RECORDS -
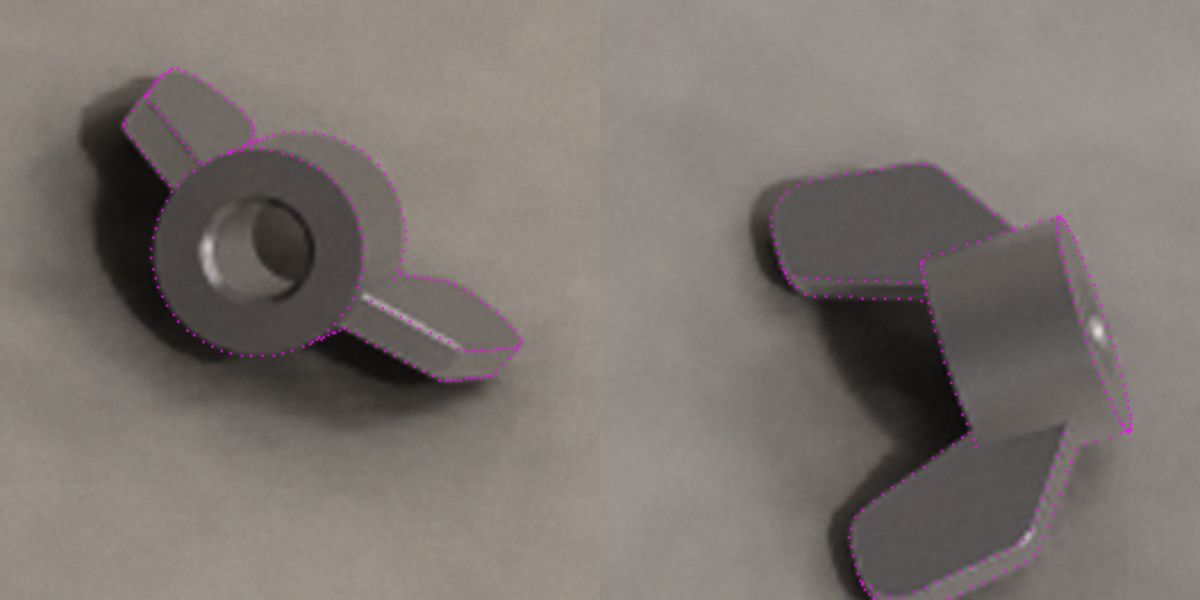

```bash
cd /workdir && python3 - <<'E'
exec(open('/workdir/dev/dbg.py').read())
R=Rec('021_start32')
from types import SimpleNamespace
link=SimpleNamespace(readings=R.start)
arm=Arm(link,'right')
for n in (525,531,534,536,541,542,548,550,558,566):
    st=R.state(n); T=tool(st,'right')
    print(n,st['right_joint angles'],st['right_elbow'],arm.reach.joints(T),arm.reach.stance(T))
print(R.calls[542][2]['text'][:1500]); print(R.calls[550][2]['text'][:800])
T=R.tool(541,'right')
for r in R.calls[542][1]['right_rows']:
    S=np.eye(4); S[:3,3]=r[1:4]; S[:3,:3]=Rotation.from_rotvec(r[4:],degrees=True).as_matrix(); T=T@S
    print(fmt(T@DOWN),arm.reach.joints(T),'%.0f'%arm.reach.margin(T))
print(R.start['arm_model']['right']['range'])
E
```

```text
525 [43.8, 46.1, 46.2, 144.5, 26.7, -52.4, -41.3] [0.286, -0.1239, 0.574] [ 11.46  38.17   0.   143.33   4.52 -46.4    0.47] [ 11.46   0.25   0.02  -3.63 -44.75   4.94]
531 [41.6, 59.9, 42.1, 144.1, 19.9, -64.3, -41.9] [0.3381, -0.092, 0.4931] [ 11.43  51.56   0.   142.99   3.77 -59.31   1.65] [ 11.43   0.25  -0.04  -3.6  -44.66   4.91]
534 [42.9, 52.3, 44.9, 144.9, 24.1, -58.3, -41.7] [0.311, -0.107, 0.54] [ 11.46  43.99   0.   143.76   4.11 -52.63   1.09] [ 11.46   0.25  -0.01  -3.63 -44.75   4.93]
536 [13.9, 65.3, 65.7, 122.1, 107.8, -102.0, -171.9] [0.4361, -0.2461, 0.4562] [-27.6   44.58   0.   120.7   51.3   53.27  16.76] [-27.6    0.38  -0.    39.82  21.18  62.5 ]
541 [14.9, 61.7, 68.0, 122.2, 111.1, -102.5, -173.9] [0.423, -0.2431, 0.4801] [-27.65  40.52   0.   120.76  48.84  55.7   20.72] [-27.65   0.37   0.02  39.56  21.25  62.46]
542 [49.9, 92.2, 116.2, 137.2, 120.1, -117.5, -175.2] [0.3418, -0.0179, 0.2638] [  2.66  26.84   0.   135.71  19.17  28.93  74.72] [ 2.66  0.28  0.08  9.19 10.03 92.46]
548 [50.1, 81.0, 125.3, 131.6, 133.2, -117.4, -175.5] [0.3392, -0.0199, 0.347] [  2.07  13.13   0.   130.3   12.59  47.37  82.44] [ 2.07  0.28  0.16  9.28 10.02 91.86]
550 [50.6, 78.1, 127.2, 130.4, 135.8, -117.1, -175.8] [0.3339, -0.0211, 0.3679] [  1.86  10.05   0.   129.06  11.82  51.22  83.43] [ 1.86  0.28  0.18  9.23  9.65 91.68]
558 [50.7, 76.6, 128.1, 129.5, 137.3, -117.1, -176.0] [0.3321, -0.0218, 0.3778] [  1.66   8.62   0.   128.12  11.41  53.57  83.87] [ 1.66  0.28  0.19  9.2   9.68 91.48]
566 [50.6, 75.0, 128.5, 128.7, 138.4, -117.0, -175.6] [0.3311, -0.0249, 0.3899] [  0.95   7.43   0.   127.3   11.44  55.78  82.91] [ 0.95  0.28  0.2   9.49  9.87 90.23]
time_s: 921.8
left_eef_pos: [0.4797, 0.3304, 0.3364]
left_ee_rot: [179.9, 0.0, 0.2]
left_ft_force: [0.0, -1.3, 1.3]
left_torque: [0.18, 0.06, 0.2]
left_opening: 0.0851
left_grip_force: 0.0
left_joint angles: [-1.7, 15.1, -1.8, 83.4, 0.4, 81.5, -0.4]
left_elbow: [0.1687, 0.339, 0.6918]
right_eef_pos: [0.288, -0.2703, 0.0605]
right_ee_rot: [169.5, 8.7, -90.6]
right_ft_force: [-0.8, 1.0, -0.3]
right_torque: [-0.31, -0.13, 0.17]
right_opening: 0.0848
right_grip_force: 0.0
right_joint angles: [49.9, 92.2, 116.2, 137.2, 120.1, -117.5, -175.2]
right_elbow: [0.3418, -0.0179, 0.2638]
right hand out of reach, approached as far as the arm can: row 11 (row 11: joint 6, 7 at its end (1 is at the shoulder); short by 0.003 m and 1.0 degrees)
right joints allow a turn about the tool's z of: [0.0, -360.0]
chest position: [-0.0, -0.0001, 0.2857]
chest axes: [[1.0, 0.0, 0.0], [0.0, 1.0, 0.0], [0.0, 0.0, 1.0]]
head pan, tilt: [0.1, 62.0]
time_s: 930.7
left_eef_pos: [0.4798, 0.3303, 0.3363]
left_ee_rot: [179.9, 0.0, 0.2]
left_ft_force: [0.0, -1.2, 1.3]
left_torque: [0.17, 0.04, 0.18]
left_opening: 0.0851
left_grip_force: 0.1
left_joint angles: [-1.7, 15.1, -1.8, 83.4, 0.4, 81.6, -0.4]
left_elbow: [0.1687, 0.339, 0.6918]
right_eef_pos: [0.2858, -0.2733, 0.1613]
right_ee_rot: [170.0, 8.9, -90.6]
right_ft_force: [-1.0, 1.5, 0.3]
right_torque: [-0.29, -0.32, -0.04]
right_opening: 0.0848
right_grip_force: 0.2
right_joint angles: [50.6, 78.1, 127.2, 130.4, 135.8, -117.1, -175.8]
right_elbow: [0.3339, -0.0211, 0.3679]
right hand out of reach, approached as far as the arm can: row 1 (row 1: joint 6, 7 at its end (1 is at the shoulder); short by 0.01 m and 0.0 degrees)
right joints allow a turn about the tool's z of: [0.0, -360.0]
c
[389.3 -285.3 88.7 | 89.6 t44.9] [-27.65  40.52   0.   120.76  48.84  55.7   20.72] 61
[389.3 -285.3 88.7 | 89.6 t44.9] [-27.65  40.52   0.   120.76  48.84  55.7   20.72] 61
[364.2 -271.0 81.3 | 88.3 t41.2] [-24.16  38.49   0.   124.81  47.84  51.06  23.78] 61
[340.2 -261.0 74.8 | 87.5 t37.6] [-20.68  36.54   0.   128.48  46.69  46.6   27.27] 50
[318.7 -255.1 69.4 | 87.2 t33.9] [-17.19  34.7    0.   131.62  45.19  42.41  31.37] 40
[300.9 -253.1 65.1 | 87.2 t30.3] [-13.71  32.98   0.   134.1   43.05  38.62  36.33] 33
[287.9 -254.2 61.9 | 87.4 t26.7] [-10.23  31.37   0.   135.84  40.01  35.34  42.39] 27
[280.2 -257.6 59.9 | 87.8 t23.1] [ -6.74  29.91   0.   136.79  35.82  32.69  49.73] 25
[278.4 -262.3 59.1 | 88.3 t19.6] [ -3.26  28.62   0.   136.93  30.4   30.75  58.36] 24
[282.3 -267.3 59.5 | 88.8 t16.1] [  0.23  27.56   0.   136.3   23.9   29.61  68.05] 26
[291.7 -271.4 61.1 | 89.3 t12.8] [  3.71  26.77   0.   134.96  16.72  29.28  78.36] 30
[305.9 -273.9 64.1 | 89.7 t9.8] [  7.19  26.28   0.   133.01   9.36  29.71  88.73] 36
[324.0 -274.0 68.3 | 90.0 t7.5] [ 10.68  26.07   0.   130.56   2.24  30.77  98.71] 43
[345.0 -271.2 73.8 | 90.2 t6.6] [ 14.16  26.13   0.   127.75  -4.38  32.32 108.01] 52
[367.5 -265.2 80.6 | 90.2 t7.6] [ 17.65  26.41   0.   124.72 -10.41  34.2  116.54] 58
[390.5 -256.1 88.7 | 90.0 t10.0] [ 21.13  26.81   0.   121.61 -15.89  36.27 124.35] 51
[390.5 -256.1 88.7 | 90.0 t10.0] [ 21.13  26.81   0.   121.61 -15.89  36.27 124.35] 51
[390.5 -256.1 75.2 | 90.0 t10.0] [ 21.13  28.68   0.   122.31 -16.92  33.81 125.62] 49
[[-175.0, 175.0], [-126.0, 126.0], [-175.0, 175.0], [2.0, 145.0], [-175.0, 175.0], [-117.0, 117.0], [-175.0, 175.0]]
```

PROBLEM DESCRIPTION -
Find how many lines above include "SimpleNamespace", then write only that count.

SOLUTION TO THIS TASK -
2